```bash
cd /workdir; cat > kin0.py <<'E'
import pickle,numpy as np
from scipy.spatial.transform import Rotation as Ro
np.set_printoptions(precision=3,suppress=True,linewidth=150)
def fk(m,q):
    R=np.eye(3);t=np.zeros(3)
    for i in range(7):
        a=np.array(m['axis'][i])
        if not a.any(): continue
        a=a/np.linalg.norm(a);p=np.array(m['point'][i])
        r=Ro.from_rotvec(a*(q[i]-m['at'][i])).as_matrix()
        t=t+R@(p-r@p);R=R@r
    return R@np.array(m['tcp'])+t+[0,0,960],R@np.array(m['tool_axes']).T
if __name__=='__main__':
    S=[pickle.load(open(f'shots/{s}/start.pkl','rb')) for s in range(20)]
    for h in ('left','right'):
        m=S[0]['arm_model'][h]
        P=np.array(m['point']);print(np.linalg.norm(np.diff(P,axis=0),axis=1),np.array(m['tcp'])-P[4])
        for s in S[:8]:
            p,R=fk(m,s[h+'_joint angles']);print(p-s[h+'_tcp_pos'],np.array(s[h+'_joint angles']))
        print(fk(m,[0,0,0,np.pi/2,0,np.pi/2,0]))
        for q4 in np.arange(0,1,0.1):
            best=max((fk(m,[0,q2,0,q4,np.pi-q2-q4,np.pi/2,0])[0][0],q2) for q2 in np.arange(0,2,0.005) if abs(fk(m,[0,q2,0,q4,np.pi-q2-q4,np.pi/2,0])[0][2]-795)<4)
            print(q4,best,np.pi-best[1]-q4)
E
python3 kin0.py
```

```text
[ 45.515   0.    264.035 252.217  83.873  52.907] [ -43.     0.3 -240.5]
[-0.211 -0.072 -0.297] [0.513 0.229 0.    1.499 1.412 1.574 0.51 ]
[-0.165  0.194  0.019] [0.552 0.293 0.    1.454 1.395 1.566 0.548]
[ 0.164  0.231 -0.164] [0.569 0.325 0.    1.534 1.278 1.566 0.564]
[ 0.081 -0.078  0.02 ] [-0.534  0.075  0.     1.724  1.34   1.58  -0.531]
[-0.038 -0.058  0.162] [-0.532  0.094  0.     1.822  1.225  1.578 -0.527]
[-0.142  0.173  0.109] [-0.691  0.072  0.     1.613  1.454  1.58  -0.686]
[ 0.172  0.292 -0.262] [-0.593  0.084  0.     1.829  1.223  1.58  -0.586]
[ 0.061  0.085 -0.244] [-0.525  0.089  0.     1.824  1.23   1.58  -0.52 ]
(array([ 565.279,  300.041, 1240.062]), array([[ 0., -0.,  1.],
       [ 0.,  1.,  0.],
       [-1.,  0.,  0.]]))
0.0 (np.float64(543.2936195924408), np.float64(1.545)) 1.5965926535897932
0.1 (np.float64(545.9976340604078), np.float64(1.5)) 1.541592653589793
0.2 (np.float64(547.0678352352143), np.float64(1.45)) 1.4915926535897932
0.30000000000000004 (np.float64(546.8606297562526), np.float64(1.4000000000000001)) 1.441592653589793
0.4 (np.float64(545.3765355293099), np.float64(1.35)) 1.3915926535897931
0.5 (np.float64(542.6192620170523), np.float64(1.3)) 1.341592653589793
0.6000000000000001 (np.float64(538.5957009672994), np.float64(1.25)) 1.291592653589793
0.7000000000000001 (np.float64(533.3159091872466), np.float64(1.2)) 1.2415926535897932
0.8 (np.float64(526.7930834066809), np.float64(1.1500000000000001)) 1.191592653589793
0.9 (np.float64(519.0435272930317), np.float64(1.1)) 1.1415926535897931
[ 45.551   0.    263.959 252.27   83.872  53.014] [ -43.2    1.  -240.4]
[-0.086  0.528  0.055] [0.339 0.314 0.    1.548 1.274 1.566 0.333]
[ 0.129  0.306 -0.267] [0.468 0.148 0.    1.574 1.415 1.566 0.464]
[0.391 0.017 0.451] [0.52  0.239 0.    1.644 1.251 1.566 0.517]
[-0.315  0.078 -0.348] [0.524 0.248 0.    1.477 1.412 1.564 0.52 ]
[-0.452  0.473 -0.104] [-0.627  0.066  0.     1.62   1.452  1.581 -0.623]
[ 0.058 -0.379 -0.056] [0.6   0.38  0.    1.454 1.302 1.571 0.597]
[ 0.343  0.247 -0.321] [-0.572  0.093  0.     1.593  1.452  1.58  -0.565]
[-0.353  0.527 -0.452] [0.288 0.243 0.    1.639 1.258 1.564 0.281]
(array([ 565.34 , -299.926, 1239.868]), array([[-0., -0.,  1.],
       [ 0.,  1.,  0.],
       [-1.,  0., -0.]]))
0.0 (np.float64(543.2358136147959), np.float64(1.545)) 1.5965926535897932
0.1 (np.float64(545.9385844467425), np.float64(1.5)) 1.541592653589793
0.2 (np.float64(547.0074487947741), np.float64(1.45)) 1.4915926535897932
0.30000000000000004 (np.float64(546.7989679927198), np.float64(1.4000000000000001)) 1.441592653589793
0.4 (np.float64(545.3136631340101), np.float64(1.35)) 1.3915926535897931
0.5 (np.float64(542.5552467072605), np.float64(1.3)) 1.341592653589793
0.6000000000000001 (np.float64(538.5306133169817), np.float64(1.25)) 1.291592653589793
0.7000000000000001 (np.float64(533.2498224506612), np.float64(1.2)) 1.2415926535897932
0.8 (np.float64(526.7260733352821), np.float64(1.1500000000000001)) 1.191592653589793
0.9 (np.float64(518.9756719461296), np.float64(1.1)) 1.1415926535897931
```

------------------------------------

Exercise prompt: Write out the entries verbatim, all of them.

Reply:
```bash
cd /workdir; cat > kin0.py <<'E'
import pickle,numpy as np
from scipy.spatial.transform import Rotation as Ro
np.set_printoptions(precision=3,suppress=True,linewidth=150)
def fk(m,q):
    R=np.eye(3);t=np.zeros(3)
    for i in range(7):
        a=np.array(m['axis'][i])
        if not a.any(): continue
        a=a/np.linalg.norm(a);p=np.array(m['point'][i])
        r=Ro.from_rotvec(a*(q[i]-m['at'][i])).as_matrix()
        t=t+R@(p-r@p);R=R@r
    return R@np.array(m['tcp'])+t+[0,0,960],R@np.array(m['tool_axes']).T
if __name__=='__main__':
    S=[pickle.load(open(f'shots/{s}/start.pkl','rb')) for s in range(20)]
    for h in ('left','right'):
        m=S[0]['arm_model'][h]
        P=np.array(m['point']);print(np.linalg.norm(np.diff(P,axis=0),axis=1),np.array(m['tcp'])-P[4])
        for s in S[:8]:
            p,R=fk(m,s[h+'_joint angles']);print(p-s[h+'_tcp_pos'],np.array(s[h+'_joint angles']))
        print(fk(m,[0,0,0,np.pi/2,0,np.pi/2,0]))
        for q4 in np.arange(0,1,0.1):
            best=max((fk(m,[0,q2,0,q4,np.pi-q2-q4,np.pi/2,0])[0][0],q2) for q2 in np.arange(0,2,0.005) if abs(fk(m,[0,q2,0,q4,np.pi-q2-q4,np.pi/2,0])[0][2]-795)<4)
            print(q4,best,np.pi-best[1]-q4)
E
python3 kin0.py
```

```text
[ 45.515   0.    264.035 252.217  83.873  52.907] [ -43.     0.3 -240.5]
[-0.211 -0.072 -0.297] [0.513 0.229 0.    1.499 1.412 1.574 0.51 ]
[-0.165  0.194  0.019] [0.552 0.293 0.    1.454 1.395 1.566 0.548]
[ 0.164  0.231 -0.164] [0.569 0.325 0.    1.534 1.278 1.566 0.564]
[ 0.081 -0.078  0.02 ] [-0.534  0.075  0.     1.724  1.34   1.58  -0.531]
[-0.038 -0.058  0.162] [-0.532  0.094  0.     1.822  1.225  1.578 -0.527]
[-0.142  0.173  0.109] [-0.691  0.072  0.     1.613  1.454  1.58  -0.686]
[ 0.172  0.292 -0.262] [-0.593  0.084  0.     1.829  1.223  1.58  -0.586]
[ 0.061  0.085 -0.244] [-0.525  0.089  0.     1.824  1.23   1.58  -0.52 ]
(array([ 565.279,  300.041, 1240.062]), array([[ 0., -0.,  1.],
       [ 0.,  1.,  0.],
       [-1.,  0.,  0.]]))
0.0 (np.float64(543.2936195924408), np.float64(1.545)) 1.5965926535897932
0.1 (np.float64(545.9976340604078), np.float64(1.5)) 1.541592653589793
0.2 (np.float64(547.0678352352143), np.float64(1.45)) 1.4915926535897932
0.30000000000000004 (np.float64(546.8606297562526), np.float64(1.4000000000000001)) 1.441592653589793
0.4 (np.float64(545.3765355293099), np.float64(1.35)) 1.3915926535897931
0.5 (np.float64(542.6192620170523), np.float64(1.3)) 1.341592653589793
0.6000000000000001 (np.float64(538.5957009672994), np.float64(1.25)) 1.291592653589793
0.7000000000000001 (np.float64(533.3159091872466), np.float64(1.2)) 1.2415926535897932
0.8 (np.float64(526.7930834066809), np.float64(1.1500000000000001)) 1.191592653589793
0.9 (np.float64(519.0435272930317), np.float64(1.1)) 1.1415926535897931
[ 45.551   0.    263.959 252.27   83.872  53.014] [ -43.2    1.  -240.4]
[-0.086  0.528  0.055] [0.339 0.314 0.    1.548 1.274 1.566 0.333]
[ 0.129  0.306 -0.267] [0.468 0.148 0.    1.574 1.415 1.566 0.464]
[0.391 0.017 0.451] [0.52  0.239 0.    1.644 1.251 1.566 0.517]
[-0.315  0.078 -0.348] [0.524 0.248 0.    1.477 1.412 1.564 0.52 ]
[-0.452  0.473 -0.104] [-0.627  0.066  0.     1.62   1.452  1.581 -0.623]
[ 0.058 -0.379 -0.056] [0.6   0.38  0.    1.454 1.302 1.571 0.597]
[ 0.343  0.247 -0.321] [-0.572  0.093  0.     1.593  1.452  1.58  -0.565]
[-0.353  0.527 -0.452] [0.288 0.243 0.    1.639 1.258 1.564 0.281]
(array([ 565.34 , -299.926, 1239.868]), array([[-0., -0.,  1.],
       [ 0.,  1.,  0.],
       [-1.,  0., -0.]]))
0.0 (np.float64(543.2358136147959), np.float64(1.545)) 1.5965926535897932
0.1 (np.float64(545.9385844467425), np.float64(1.5)) 1.541592653589793
0.2 (np.float64(547.0074487947741), np.float64(1.45)) 1.4915926535897932
0.30000000000000004 (np.float64(546.7989679927198), np.float64(1.4000000000000001)) 1.441592653589793
0.4 (np.float64(545.3136631340101), np.float64(1.35)) 1.3915926535897931
0.5 (np.float64(542.5552467072605), np.float64(1.3)) 1.341592653589793
0.6000000000000001 (np.float64(538.5306133169817), np.float64(1.25)) 1.291592653589793
0.7000000000000001 (np.float64(533.2498224506612), np.float64(1.2)) 1.2415926535897932
0.8 (np.float64(526.7260733352821), np.float64(1.1500000000000001)) 1.191592653589793
0.9 (np.float64(518.9756719461296), np.float64(1.1)) 1.1415926535897931
```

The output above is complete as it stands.